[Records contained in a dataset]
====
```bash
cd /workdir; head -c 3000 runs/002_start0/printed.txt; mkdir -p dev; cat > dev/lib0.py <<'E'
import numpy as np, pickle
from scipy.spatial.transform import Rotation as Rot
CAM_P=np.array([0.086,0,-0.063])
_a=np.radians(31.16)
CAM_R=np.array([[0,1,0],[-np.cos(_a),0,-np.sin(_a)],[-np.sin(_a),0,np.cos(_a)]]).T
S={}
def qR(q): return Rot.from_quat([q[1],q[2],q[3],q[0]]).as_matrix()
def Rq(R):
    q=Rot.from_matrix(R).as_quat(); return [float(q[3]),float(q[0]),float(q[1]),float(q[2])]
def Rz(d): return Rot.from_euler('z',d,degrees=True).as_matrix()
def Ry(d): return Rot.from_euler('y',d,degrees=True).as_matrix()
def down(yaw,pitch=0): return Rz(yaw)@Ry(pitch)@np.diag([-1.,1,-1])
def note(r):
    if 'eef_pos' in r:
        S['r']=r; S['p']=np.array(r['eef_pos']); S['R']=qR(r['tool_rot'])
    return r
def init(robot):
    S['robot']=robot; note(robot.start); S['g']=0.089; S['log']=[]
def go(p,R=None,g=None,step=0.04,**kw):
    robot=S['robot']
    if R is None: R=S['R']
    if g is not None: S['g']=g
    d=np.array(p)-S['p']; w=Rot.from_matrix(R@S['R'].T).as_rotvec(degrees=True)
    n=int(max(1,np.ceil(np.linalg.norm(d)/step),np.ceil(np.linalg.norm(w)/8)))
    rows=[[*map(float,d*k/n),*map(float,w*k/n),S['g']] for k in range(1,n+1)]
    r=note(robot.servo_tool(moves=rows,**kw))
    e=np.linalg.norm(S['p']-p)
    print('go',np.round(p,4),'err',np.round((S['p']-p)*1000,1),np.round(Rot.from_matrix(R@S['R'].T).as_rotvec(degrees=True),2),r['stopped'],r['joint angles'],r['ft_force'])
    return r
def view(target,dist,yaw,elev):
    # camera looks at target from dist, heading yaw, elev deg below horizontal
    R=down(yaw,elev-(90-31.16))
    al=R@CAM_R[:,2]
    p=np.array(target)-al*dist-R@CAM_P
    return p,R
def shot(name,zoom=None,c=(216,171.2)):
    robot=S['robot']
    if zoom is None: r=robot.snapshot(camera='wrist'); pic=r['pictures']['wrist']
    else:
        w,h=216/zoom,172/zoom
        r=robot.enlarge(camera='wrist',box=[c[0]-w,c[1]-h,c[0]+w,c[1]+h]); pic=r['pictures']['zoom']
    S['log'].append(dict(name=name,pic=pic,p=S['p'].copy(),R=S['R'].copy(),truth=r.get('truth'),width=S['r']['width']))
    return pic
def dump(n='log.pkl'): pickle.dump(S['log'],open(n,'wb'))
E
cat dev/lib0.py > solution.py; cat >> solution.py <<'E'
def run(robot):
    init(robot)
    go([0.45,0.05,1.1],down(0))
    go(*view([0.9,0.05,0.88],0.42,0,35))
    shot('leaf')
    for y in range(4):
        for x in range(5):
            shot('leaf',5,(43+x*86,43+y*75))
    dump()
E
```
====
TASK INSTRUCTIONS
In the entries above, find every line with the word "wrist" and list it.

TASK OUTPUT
    if zoom is None: r=robot.snapshot(camera='wrist'); pic=r['pictures']['wrist']
        r=robot.enlarge(camera='wrist',box=[c[0]-w,c[1]-h,c[0]+w,c[1]+h]); pic=r['pictures']['zoom']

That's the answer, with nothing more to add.